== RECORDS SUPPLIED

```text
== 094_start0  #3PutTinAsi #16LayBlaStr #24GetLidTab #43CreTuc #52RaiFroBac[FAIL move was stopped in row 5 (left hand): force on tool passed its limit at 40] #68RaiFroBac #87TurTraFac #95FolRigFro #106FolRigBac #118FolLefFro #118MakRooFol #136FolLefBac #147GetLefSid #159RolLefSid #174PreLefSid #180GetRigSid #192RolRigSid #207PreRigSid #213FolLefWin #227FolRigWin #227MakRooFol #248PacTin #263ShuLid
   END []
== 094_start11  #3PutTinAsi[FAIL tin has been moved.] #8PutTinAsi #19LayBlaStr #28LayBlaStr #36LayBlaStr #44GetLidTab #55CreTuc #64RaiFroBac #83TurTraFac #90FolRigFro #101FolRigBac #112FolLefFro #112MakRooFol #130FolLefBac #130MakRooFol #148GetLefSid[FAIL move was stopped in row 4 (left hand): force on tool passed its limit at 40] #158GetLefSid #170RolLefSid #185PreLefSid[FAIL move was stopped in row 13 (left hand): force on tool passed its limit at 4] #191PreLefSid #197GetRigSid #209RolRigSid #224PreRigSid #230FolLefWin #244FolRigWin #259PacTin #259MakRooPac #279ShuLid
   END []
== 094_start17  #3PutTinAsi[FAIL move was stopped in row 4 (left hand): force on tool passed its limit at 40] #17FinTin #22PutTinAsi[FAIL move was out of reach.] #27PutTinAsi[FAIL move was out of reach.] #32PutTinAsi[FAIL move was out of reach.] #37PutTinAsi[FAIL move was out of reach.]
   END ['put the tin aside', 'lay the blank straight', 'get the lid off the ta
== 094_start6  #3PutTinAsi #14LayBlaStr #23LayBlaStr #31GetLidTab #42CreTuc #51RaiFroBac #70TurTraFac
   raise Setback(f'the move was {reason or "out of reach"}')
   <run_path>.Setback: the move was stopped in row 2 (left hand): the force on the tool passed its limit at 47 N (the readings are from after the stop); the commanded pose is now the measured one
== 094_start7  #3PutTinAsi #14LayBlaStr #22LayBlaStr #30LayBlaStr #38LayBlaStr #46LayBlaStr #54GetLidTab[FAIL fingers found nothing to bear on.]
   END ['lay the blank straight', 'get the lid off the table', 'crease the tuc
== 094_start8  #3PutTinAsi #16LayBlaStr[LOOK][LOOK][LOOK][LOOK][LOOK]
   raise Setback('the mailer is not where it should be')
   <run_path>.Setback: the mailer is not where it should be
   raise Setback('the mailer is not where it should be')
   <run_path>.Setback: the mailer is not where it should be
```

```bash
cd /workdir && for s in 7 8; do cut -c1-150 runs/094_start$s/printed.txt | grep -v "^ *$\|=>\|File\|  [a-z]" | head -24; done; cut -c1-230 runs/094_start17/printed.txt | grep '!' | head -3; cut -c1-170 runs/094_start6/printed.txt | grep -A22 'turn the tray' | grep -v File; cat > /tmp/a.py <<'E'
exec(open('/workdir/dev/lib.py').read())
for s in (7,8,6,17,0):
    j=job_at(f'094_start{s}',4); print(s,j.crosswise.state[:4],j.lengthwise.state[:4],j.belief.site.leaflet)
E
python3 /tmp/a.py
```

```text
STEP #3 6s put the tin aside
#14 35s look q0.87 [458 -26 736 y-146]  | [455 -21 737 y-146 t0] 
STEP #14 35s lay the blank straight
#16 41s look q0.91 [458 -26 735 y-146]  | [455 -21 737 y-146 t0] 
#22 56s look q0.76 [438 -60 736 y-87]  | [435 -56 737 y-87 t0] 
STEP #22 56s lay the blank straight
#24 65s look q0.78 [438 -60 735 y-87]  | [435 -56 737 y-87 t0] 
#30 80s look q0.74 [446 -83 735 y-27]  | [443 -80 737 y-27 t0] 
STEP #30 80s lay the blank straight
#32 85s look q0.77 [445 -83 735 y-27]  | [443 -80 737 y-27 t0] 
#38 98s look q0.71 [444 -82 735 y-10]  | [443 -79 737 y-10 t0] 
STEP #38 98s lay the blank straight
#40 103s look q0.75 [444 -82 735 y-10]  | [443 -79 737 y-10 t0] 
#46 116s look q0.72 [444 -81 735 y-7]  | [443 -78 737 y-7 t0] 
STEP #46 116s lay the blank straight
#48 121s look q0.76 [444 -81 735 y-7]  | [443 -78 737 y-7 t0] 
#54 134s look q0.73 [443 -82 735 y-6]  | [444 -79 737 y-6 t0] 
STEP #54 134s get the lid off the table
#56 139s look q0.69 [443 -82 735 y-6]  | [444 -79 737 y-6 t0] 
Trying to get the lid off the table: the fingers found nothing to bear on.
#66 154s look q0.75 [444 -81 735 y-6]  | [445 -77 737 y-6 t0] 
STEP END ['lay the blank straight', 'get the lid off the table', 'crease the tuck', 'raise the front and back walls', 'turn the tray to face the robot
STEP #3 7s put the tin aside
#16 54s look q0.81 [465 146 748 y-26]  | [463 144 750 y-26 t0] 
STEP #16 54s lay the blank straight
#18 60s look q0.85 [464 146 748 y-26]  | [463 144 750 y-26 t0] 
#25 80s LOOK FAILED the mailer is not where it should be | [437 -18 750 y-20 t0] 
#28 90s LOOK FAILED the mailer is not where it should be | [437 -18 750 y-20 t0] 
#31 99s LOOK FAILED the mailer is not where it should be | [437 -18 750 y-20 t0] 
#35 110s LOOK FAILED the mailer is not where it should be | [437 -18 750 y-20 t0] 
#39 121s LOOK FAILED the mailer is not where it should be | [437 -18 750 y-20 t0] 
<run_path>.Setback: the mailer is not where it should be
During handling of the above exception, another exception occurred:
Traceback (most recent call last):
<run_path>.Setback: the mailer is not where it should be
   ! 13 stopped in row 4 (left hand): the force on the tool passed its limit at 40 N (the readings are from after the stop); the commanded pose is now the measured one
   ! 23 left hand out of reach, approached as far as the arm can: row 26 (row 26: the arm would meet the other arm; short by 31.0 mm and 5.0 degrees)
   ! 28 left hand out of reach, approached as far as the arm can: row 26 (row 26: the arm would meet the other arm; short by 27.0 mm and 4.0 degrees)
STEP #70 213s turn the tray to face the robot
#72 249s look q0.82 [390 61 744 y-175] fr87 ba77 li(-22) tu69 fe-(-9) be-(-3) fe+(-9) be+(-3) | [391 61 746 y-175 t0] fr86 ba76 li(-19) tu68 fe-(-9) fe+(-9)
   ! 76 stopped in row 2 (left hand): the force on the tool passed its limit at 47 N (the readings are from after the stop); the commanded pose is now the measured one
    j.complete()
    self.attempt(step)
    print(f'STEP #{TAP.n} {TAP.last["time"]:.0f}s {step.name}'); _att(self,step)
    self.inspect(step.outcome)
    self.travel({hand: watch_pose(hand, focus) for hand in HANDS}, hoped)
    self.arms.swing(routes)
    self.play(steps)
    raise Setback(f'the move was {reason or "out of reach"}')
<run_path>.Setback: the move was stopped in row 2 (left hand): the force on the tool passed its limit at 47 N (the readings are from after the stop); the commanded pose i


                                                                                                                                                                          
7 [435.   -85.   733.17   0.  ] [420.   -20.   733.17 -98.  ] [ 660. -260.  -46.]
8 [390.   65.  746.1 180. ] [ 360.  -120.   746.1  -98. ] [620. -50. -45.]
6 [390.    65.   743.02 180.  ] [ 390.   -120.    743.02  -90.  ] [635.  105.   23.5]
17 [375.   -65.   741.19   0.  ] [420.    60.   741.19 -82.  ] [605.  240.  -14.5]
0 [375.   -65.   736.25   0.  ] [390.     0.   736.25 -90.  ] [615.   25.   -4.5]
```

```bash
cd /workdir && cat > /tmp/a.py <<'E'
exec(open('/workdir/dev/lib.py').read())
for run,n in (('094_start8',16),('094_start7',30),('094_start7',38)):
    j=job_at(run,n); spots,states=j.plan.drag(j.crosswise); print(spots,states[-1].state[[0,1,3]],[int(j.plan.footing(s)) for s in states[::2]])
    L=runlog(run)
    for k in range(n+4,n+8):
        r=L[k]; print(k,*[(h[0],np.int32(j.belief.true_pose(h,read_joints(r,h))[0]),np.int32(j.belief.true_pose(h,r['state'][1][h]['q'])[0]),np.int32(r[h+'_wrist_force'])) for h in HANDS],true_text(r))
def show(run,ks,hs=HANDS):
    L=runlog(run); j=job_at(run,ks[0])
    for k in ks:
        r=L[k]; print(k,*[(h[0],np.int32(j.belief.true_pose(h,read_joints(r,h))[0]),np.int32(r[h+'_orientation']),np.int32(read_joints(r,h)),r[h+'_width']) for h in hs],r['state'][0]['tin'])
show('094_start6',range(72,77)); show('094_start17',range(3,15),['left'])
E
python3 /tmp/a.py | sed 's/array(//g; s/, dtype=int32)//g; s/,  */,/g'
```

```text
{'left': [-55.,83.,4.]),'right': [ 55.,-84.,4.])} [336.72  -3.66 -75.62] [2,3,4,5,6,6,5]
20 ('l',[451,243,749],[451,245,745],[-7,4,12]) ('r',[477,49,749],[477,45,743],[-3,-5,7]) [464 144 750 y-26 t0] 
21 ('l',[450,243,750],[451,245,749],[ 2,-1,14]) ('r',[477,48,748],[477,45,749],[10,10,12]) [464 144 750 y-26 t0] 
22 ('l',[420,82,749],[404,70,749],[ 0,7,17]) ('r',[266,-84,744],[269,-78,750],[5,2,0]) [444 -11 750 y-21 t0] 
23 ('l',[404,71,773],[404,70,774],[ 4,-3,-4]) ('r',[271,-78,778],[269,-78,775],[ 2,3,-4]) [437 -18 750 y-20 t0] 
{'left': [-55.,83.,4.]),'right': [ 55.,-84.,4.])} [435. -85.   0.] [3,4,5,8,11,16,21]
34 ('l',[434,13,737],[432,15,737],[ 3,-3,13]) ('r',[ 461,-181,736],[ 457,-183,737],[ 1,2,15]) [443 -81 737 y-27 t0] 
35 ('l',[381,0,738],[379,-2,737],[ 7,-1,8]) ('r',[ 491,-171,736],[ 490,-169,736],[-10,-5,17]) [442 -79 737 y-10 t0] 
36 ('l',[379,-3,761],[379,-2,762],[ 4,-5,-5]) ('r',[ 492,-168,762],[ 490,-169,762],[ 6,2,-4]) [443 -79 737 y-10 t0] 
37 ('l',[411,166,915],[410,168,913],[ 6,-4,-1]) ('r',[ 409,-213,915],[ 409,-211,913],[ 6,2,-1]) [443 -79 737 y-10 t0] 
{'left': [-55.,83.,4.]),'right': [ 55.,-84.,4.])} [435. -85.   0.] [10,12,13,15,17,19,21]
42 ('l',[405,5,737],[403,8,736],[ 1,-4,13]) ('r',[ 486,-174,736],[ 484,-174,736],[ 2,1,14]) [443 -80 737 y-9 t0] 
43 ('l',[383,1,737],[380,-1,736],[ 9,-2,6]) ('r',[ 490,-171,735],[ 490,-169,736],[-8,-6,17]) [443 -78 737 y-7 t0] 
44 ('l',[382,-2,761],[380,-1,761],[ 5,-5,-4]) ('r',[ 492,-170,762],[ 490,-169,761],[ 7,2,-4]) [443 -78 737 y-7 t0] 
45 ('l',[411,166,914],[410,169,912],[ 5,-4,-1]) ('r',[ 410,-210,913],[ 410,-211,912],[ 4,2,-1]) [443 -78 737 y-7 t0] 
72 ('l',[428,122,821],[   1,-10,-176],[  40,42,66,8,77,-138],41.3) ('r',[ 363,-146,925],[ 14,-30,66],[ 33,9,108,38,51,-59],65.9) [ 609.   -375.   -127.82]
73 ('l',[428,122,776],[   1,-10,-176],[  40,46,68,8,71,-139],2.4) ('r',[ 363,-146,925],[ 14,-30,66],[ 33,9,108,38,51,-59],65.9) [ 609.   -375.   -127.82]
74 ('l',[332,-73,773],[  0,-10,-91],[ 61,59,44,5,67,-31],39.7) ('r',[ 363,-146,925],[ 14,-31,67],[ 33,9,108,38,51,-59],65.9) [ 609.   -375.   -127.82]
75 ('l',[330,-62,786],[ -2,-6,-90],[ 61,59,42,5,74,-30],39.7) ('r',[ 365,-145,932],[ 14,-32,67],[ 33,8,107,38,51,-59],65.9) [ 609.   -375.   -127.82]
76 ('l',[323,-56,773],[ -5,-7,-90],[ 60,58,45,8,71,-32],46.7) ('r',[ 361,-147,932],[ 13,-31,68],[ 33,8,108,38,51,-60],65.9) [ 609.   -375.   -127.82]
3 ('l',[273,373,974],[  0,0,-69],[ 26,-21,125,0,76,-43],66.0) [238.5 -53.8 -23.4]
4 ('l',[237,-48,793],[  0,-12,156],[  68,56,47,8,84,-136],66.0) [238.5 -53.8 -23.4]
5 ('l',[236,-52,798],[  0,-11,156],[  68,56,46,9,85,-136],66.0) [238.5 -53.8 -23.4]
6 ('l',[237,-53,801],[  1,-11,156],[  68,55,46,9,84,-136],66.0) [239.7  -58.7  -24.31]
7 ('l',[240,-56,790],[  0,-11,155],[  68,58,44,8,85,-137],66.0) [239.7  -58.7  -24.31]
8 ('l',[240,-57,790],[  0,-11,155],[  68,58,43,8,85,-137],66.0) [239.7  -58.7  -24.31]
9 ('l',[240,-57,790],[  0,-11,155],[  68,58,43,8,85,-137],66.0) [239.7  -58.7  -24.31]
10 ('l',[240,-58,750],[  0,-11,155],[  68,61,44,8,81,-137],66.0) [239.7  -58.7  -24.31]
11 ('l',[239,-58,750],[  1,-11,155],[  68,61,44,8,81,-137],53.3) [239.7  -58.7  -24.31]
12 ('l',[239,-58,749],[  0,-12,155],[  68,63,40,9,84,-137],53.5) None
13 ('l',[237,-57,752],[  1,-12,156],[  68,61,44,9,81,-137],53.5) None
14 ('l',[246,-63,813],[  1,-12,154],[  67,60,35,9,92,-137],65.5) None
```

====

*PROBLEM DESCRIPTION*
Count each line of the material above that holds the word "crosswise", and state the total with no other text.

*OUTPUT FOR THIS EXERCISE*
2